Inertial confidence might be better suited to prove that fusion can work, said Adam Stein, director of nuclear energy innovation at the Breakthrough Institute, a research group based in Oakland, Calif. But in the longer term, when it comes to commercialization, “plasma magnetic confinement is more likely to be successful,” he said.
“Be optimistic”
Years have been spent refining every part of the process at the Lawrence Livermore lab.
Much of the success is down to accuracy. Fuel capsules all contain tiny imperfections that can make a significant difference in the course of the reaction. So does the frozen hydrogen inside, a mixture of deuterium and tritium isotopes. The team would often produce hydrogen ice, melt it, and retry several times before a shot, hoping to get the best possible target and increase the chance of success.

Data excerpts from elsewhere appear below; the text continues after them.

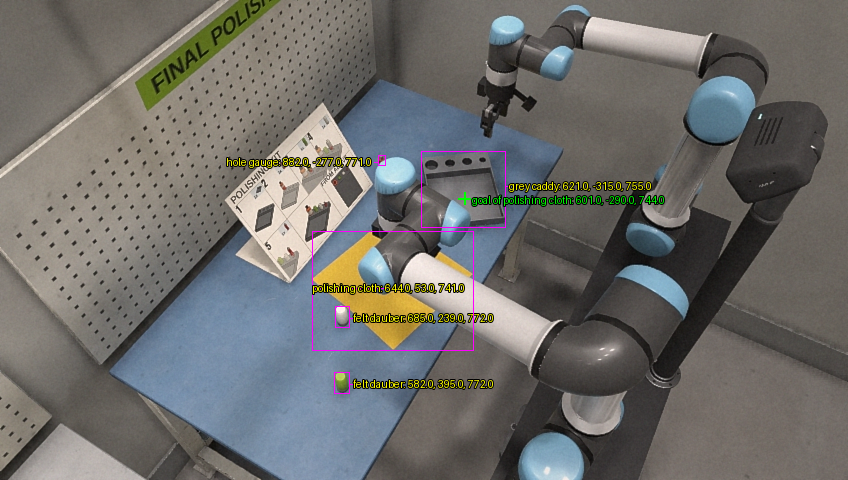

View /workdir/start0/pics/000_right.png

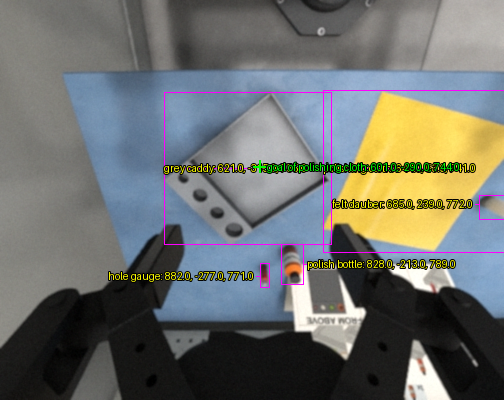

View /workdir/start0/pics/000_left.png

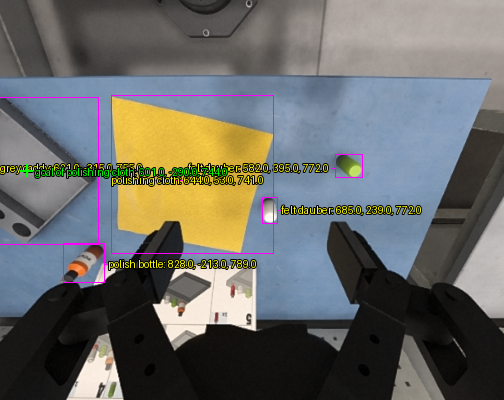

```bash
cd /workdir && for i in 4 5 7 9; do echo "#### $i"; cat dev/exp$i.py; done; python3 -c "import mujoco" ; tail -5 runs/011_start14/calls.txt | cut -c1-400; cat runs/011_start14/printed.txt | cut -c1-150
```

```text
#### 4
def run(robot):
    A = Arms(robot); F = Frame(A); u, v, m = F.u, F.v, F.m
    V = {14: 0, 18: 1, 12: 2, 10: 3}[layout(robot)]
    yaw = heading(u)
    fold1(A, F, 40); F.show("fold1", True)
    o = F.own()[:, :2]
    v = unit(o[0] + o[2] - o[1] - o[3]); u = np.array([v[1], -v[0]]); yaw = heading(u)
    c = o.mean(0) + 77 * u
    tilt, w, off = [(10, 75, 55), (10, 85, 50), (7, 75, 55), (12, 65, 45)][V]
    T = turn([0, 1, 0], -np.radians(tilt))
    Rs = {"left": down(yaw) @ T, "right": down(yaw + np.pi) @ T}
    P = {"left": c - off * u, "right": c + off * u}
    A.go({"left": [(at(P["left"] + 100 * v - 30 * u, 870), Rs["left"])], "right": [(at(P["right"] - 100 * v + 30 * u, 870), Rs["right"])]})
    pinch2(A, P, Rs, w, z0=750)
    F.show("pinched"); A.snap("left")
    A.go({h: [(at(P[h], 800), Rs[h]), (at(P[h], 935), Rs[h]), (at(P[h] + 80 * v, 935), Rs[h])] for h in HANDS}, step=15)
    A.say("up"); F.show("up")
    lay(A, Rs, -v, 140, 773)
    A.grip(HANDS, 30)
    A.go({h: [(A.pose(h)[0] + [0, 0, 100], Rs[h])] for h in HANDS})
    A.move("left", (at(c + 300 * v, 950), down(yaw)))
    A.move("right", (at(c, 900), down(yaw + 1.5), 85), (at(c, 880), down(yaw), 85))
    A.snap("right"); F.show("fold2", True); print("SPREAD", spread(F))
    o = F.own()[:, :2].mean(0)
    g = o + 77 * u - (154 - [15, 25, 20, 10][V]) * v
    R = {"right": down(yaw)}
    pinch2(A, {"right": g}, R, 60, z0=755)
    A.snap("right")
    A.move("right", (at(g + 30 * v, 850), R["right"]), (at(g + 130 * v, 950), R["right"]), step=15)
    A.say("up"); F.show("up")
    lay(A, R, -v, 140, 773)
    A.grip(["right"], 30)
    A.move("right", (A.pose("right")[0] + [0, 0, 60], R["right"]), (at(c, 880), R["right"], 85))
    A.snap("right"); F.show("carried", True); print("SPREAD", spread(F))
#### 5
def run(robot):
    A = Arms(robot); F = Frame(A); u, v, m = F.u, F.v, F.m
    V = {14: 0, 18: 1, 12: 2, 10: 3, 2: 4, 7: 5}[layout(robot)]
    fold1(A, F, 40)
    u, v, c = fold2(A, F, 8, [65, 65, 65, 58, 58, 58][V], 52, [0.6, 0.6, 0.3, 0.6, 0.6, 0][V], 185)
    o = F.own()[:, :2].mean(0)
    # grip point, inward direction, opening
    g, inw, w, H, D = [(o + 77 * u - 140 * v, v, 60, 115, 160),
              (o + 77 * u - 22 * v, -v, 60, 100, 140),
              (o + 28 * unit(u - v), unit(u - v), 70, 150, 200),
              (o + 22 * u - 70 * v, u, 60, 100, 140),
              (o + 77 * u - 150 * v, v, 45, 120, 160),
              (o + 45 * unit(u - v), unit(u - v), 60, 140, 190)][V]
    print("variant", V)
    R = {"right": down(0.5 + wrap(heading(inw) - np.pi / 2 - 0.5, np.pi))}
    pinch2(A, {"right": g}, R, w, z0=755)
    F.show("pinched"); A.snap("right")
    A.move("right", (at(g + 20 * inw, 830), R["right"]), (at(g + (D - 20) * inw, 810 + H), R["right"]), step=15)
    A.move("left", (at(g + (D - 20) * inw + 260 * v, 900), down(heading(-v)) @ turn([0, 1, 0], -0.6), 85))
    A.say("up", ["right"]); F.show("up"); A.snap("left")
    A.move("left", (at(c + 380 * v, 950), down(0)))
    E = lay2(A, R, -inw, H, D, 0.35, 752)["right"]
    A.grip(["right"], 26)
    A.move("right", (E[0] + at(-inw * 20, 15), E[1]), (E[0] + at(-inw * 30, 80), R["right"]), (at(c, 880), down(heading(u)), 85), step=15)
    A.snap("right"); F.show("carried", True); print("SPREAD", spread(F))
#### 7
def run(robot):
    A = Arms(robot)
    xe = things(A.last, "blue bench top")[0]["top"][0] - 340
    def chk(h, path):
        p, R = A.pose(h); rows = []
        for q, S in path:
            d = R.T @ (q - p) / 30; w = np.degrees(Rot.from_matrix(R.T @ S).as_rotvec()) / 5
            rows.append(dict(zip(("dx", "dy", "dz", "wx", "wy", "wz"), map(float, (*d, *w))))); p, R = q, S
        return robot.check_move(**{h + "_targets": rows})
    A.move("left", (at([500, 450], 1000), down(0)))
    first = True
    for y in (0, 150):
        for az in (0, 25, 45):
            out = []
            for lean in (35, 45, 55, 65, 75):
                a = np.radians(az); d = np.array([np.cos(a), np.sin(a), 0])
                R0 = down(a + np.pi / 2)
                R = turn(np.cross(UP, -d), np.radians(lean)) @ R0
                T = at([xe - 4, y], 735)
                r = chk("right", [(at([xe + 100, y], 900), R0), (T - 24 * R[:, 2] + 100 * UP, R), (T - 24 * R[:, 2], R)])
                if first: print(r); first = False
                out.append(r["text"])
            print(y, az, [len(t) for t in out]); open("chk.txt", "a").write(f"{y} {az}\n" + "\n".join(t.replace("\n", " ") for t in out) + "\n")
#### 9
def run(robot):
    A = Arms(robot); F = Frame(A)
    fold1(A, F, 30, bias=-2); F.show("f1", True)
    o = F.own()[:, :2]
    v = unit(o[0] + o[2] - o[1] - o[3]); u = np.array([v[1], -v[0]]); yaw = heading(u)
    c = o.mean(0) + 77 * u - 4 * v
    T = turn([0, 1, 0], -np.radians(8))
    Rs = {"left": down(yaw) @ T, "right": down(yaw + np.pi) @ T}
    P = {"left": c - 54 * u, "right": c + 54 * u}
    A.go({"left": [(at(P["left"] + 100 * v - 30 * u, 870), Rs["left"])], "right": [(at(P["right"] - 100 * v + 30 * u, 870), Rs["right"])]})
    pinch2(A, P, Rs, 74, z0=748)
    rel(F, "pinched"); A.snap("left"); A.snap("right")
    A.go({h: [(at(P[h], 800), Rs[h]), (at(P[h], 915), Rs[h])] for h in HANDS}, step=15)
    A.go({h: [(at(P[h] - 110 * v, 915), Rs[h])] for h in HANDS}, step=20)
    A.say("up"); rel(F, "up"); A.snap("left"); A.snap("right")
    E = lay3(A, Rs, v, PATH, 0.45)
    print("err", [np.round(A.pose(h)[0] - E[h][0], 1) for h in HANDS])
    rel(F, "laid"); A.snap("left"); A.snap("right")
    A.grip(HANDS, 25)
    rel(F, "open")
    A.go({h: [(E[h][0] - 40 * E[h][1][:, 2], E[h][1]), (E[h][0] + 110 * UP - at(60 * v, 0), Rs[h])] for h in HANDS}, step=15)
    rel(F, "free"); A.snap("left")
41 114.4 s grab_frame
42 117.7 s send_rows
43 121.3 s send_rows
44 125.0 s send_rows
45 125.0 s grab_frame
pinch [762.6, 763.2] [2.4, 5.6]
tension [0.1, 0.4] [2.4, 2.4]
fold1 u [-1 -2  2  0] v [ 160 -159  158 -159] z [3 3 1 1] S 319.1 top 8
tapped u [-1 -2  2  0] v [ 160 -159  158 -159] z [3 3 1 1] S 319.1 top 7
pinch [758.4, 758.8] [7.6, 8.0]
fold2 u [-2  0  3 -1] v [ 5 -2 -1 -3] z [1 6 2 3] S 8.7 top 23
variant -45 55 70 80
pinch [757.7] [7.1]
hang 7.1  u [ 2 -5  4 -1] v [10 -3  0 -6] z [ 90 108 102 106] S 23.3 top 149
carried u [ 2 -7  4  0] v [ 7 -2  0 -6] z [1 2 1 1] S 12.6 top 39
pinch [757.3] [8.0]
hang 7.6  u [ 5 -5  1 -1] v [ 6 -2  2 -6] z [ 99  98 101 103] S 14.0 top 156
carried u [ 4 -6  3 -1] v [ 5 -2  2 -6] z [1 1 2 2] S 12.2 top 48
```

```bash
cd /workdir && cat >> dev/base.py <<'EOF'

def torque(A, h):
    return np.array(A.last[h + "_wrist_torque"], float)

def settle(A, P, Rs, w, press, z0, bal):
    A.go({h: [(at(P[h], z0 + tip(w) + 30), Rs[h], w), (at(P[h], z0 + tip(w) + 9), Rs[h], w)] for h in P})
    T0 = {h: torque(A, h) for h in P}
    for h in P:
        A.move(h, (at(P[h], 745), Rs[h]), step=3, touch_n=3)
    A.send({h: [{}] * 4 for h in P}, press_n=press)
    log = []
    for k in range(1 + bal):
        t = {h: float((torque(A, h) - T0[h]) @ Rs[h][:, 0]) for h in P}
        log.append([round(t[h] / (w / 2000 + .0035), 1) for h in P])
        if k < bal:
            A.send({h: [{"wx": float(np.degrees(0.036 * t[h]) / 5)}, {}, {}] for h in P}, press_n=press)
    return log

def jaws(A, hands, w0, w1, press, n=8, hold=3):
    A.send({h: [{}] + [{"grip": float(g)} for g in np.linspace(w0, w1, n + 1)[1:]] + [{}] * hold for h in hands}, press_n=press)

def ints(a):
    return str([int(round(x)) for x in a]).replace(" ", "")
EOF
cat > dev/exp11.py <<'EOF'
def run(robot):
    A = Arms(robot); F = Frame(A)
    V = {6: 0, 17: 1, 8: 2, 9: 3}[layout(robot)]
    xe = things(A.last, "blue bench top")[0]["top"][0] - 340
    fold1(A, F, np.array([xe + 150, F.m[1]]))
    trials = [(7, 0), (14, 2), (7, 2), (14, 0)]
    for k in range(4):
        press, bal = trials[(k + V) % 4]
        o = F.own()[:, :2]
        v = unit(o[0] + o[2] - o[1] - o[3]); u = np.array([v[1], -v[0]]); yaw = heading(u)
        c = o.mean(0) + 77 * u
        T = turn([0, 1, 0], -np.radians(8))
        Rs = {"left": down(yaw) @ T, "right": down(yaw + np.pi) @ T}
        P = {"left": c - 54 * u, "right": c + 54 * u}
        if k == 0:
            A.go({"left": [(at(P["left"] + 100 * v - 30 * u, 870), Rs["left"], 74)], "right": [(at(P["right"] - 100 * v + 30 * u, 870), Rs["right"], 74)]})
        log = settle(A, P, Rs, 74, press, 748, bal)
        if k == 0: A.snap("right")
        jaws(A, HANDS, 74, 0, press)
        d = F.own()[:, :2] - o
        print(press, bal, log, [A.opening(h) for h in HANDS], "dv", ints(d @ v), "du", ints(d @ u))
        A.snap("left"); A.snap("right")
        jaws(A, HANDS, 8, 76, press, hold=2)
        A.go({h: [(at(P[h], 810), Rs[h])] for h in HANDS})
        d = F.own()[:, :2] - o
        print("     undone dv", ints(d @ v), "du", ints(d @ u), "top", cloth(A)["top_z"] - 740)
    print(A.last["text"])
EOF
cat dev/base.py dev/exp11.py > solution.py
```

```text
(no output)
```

Anyone working on fusion “should be optimistic,” said Denise Hinkel, a physicist who focuses on improving the predictive ability of the program’s computer simulations and who has worked at Lawerence Livermore for 30 years. “Otherwise you wouldn’t stay on the pitch.”
By this summer, the giant laser will be able to deliver around 8% more energy than it did in this month’s firing, according to Jean-Michel Di Nicola, chief engineer of the laser from the National Ignition Facility. Target manufacturing program manager Michael Stadermann said the lab is also developing a computer program that can examine fuel capsule shells for flaws much faster than humans. They are also working with the capsule manufacturer to improve the manufacturing process.
Lawrence Livermore’s breakthrough may remain only a moment in scientific history and not mark the start of a new fusion industry powering the world. Bridging the gap between experimentation and commercialization could take decades, if at all. And magnetic confinement could eventually be the winning fusion method, providing the world with abundantly clean energy. Pak, a soft-spoken man with a tuft of brown hair and a quick wit, said the result would not disappoint him.
“They can learn from us, we can learn from them,” said Pak, 40. “When I’m an old man, I’ll be really happy with my contributions.”